China Securities Regulatory Commission announced yesterday to cut red tape by revoking the 32 items of administrative approval on the securities market.
The move falls in line with the efforts of the State Council, the country's highest administrative body, to invalidate the unnecessary government regulations and circulars following China's entry into the World Trade Organization.
The simplification of the administrative procedures creates a more market-oriented environment and minimizes the govern-mental intervention on the market, industrial officials said.
The abolished items included the approval for the establishment of the representative offices of foreign securities companies, the set-up of securities consulting institutions and the appointment of senior executives of domestic brokerage companies.
The abolition comes after a similar action last year by the securities regulator, which lifted restrictions that barred domestic brokers from enlarging their capital bases.
At the same time, lawyers do not need to get the go-ahead from the securities regulator for providing securities-related legal services like before, the securities watchdog said.
However, the securities regulatory body did not relax its control on accounting firms, which still have to get the regulatory approval for auditing the books of listed companies.

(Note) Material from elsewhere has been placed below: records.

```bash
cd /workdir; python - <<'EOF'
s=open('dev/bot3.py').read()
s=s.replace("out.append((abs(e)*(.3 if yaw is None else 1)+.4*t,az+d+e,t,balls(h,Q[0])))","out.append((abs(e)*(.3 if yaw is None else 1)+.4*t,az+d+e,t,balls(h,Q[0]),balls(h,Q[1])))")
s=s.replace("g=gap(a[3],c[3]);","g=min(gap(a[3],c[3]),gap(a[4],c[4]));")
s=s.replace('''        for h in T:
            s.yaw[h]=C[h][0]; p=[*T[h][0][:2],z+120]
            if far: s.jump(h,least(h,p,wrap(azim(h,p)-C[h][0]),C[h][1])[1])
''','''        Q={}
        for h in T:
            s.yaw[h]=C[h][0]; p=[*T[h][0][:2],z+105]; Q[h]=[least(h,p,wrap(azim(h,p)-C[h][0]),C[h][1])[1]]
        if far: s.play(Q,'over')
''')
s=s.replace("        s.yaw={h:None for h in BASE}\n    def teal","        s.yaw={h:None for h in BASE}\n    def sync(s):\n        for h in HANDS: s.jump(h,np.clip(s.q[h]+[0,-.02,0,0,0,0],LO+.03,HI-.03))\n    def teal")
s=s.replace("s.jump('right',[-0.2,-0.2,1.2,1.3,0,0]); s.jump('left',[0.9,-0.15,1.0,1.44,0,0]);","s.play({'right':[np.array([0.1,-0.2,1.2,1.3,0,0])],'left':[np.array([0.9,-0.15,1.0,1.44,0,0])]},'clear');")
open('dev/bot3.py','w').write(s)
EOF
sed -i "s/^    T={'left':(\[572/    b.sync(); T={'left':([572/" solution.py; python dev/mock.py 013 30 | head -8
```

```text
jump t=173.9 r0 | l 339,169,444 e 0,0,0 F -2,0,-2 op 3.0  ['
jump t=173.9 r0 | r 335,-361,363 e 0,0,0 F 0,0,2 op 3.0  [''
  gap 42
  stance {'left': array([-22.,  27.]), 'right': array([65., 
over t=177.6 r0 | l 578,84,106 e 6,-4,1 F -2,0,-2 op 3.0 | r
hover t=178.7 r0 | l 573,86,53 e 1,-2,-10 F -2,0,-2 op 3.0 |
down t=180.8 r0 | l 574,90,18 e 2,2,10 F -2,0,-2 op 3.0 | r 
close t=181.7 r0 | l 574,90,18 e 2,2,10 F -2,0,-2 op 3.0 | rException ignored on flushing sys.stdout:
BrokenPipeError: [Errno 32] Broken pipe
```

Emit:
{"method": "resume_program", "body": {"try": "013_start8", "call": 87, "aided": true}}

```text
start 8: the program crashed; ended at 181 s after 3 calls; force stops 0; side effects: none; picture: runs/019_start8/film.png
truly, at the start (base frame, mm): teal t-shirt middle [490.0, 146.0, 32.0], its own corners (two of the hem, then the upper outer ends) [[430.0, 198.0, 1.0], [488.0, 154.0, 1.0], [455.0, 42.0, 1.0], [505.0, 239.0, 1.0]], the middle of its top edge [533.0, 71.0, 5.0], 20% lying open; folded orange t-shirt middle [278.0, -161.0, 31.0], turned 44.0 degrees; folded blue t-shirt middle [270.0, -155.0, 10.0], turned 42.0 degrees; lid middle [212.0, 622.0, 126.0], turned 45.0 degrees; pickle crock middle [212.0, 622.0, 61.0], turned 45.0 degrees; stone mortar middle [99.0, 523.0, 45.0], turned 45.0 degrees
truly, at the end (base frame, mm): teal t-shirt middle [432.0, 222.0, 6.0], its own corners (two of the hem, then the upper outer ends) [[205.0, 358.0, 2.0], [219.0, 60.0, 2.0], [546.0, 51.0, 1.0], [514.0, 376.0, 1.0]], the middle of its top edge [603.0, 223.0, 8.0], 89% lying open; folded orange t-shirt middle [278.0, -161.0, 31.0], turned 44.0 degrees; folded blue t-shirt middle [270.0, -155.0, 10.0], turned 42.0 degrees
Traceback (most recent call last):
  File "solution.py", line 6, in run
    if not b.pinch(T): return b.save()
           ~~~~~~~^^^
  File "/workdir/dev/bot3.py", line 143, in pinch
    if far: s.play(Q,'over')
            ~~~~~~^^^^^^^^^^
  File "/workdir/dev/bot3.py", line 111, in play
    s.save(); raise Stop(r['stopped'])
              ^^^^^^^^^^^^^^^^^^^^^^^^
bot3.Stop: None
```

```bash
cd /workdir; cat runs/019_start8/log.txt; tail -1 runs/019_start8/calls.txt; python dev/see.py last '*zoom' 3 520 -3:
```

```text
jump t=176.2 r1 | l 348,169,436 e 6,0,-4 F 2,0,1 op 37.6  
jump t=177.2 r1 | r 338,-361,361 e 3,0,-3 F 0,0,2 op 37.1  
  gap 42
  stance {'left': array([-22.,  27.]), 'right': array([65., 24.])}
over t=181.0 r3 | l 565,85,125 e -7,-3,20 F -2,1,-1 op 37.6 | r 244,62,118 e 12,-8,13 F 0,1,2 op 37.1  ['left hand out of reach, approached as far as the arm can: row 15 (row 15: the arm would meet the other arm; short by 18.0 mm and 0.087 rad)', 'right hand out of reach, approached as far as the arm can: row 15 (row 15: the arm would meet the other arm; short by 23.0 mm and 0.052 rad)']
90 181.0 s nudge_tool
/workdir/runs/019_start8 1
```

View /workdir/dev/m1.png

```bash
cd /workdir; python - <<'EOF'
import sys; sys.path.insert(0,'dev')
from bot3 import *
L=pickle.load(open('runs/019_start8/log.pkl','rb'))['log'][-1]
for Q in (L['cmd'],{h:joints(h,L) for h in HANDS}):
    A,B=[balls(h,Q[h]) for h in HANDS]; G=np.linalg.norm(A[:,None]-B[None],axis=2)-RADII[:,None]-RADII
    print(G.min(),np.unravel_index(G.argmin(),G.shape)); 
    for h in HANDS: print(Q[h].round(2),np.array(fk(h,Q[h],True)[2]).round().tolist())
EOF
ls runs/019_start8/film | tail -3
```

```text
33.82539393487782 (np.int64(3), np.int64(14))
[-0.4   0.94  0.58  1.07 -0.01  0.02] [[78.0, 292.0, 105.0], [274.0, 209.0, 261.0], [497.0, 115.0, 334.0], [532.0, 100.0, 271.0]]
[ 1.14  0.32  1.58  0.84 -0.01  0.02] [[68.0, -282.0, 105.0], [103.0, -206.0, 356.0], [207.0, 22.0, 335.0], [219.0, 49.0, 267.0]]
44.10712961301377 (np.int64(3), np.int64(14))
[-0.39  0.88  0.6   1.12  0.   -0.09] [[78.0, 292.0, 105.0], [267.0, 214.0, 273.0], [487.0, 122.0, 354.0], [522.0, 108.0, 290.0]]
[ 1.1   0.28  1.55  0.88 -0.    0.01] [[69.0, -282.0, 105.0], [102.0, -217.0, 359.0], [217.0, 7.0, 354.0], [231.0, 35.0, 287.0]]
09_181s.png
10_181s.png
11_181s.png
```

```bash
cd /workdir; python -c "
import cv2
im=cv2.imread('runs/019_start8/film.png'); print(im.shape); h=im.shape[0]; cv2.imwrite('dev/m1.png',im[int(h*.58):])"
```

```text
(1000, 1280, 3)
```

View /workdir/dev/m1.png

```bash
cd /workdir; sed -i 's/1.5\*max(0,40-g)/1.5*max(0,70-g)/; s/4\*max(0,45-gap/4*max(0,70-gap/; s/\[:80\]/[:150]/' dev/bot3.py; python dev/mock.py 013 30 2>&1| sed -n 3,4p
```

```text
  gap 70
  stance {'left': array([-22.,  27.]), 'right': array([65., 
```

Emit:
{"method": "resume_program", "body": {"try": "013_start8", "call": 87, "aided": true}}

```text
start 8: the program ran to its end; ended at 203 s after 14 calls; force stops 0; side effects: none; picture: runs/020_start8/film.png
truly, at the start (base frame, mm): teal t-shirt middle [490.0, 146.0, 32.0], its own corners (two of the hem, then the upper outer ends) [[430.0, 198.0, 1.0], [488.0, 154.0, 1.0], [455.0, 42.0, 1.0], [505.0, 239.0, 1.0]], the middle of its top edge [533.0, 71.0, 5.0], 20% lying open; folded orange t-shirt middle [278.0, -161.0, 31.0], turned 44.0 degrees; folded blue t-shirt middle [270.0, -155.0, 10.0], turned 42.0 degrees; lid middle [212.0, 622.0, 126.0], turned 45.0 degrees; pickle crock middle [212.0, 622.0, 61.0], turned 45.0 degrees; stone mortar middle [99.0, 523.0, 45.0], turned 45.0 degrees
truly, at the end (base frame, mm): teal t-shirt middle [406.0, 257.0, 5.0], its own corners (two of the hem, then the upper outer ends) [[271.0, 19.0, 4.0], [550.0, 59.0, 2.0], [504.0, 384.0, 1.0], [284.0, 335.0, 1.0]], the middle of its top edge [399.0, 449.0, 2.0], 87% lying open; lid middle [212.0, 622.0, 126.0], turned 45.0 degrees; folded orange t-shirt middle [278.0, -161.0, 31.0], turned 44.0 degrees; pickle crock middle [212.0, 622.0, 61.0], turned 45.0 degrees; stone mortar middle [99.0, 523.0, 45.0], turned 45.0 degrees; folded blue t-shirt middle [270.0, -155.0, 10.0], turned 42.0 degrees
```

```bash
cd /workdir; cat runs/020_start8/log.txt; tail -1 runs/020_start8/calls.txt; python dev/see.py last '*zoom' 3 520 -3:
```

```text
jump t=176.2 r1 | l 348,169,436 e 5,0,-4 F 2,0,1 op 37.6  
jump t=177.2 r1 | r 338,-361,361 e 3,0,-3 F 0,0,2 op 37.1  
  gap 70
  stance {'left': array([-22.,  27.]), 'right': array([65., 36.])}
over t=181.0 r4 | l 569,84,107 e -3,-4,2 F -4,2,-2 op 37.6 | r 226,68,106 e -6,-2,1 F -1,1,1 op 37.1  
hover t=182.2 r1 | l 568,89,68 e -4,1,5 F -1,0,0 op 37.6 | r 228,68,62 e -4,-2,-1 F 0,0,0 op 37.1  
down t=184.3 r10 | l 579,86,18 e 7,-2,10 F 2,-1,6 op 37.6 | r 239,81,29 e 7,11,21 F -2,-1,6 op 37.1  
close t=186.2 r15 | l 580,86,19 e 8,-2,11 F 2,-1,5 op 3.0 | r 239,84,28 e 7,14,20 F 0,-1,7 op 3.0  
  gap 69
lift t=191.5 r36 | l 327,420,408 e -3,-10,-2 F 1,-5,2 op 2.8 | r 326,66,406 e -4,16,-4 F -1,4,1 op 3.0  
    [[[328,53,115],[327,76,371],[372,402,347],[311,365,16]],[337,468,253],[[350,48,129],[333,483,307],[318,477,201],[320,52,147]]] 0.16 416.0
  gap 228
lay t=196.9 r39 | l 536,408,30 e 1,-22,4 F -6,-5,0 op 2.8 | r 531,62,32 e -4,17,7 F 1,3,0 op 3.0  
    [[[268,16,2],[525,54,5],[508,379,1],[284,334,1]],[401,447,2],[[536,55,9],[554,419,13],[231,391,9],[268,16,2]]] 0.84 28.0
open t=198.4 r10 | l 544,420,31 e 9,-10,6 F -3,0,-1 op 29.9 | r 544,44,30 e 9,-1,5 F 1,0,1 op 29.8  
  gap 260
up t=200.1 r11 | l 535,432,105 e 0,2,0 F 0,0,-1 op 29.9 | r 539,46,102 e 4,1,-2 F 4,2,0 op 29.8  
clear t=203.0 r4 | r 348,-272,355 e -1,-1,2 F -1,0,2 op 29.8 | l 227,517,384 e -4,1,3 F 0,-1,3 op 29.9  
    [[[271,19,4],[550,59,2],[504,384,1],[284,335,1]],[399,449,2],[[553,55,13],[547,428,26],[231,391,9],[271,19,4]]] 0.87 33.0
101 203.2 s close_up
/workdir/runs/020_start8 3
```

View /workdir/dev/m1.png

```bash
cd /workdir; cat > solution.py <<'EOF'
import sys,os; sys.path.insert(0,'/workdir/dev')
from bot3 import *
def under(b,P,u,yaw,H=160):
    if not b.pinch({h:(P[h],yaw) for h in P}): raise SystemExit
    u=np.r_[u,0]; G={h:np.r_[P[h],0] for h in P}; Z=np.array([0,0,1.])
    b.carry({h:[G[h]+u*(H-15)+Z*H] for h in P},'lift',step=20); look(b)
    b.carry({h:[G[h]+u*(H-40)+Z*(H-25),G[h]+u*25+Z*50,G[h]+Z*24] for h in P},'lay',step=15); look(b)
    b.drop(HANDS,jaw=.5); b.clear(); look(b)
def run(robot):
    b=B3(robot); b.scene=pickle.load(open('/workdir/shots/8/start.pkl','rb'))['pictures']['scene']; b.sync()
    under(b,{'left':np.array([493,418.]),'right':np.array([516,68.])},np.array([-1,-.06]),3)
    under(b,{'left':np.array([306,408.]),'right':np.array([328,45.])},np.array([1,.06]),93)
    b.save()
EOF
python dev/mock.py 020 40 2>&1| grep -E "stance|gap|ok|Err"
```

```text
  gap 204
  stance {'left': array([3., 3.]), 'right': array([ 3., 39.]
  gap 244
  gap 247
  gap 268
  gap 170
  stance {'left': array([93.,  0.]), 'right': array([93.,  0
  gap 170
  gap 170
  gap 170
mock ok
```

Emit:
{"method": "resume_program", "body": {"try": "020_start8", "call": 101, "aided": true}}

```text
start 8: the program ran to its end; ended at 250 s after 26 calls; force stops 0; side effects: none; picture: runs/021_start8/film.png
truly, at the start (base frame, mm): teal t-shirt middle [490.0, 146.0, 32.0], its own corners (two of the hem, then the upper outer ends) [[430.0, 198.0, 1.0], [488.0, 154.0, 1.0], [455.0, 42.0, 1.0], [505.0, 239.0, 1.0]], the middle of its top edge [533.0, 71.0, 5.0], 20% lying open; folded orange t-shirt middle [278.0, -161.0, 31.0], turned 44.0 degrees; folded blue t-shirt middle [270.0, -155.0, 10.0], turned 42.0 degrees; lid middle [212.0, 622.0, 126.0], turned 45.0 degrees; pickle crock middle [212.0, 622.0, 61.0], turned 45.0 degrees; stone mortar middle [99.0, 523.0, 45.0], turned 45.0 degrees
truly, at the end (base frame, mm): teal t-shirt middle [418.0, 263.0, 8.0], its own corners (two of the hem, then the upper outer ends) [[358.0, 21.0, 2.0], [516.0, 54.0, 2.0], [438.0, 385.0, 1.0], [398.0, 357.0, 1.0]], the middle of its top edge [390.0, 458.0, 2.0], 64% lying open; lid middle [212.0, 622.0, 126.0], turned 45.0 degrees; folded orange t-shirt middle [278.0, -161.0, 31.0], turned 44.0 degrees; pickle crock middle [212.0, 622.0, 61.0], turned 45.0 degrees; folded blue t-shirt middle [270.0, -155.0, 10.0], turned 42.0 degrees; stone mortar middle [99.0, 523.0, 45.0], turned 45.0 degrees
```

Analysts said part of the reason lies in the fact that the fallouts of a raft of earnings scandals on the U.S. equities market have undermined investors' confidence on a global basis.
Although both regulators and the accounting industry have started efforts to put the market on the right course, it would still take time to restore confidence and trust in worldwide markets, Mike Rake, KPMG's international chairman, said.
"China can learn a lesson from the scandals and establish a corporate governance framework for public companies," he added.
The securities regulatory body also said it was mulling over abolishing the second batch of gratuitous rules, but did not specify.